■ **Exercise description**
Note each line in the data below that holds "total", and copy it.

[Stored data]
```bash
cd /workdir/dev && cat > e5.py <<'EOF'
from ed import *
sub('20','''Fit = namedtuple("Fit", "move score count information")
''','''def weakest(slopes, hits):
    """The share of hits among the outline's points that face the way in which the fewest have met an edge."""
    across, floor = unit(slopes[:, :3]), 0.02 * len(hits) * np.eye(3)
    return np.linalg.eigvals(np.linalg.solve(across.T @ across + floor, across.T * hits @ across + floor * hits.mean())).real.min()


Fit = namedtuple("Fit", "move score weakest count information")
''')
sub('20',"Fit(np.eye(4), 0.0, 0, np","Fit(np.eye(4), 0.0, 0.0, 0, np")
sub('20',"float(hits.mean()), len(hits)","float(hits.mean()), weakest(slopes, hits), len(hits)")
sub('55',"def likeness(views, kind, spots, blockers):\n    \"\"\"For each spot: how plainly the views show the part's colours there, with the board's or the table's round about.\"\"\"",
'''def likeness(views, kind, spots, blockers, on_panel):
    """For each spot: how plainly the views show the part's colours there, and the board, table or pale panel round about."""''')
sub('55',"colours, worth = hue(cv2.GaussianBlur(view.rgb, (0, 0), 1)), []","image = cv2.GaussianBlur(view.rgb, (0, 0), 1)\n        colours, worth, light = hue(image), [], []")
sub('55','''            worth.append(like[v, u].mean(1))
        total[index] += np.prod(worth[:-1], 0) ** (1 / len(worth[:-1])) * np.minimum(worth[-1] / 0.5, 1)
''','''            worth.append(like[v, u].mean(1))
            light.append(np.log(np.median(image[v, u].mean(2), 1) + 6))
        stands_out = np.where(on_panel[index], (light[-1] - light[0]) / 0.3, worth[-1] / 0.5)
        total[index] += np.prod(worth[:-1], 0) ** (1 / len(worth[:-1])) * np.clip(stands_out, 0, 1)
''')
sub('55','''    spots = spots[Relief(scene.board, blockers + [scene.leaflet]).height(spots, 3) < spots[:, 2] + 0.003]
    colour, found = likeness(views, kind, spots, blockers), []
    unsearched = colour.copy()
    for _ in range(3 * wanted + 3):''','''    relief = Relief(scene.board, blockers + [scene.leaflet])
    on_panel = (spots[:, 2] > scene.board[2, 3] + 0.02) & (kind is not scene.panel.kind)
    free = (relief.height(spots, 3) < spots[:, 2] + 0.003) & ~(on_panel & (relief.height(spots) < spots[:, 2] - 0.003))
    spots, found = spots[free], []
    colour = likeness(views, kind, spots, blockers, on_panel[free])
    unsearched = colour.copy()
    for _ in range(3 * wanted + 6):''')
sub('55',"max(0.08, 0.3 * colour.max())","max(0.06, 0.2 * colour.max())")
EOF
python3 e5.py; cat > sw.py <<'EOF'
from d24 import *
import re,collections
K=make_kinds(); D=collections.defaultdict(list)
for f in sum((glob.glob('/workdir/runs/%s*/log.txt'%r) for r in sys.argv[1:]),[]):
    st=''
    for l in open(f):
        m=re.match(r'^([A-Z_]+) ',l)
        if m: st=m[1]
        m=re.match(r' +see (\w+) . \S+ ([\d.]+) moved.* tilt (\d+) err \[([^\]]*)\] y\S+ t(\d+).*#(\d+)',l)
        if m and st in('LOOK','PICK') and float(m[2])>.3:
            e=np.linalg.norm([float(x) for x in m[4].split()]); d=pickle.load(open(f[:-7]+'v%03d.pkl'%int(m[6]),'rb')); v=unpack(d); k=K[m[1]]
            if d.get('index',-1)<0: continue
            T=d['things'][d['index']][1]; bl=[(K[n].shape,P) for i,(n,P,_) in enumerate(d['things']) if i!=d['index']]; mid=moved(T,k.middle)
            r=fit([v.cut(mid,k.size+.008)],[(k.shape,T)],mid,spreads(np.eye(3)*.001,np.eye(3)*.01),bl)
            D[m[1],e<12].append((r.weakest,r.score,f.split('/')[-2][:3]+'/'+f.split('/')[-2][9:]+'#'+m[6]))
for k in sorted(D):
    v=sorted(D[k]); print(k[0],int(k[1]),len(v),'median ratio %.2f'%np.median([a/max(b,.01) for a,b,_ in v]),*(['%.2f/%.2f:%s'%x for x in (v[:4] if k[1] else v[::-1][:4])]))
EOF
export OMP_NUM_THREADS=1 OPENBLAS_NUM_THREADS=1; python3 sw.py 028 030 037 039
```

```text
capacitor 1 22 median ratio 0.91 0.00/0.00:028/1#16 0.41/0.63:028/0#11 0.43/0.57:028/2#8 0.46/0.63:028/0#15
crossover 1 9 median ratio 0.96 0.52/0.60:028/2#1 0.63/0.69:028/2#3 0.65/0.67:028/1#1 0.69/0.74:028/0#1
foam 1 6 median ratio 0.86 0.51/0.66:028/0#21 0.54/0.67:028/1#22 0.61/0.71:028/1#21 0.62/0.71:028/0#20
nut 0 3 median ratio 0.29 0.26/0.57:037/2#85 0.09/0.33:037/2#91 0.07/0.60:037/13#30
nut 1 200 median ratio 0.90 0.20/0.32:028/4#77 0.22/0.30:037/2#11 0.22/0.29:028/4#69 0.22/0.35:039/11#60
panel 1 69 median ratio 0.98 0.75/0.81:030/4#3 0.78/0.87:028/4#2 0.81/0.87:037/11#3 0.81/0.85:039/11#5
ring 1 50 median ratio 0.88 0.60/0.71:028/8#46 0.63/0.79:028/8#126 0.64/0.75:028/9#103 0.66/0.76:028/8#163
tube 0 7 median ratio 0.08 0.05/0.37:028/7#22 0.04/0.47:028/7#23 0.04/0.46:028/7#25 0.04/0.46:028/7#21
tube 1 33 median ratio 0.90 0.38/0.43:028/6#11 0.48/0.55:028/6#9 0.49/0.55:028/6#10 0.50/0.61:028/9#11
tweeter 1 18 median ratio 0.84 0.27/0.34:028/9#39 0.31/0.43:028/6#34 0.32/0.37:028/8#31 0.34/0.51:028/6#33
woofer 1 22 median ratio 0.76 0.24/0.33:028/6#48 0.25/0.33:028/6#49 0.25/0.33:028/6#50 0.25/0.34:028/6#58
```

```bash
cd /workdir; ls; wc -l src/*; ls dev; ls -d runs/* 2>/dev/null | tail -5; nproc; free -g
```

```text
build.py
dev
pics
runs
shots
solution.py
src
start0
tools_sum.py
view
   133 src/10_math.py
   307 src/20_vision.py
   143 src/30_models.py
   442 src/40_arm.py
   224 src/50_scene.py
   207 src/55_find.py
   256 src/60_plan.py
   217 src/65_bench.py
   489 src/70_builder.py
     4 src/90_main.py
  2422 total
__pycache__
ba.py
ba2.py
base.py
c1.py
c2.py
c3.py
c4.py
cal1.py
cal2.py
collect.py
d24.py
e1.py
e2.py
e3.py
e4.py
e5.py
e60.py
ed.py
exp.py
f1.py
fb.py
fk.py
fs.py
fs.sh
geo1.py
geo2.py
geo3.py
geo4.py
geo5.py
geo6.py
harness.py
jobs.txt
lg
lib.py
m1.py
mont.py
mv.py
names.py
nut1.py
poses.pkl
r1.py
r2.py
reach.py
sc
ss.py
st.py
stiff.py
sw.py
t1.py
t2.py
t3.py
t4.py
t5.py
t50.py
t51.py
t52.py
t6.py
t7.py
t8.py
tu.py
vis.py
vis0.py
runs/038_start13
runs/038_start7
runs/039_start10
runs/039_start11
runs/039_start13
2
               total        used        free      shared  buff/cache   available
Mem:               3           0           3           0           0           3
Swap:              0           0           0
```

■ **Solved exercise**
        total[index] += np.prod(worth[:-1], 0) ** (1 / len(worth[:-1])) * np.minimum(worth[-1] / 0.5, 1)
        total[index] += np.prod(worth[:-1], 0) ** (1 / len(worth[:-1])) * np.clip(stands_out, 0, 1)
  2422 total
               total        used        free      shared  buff/cache   available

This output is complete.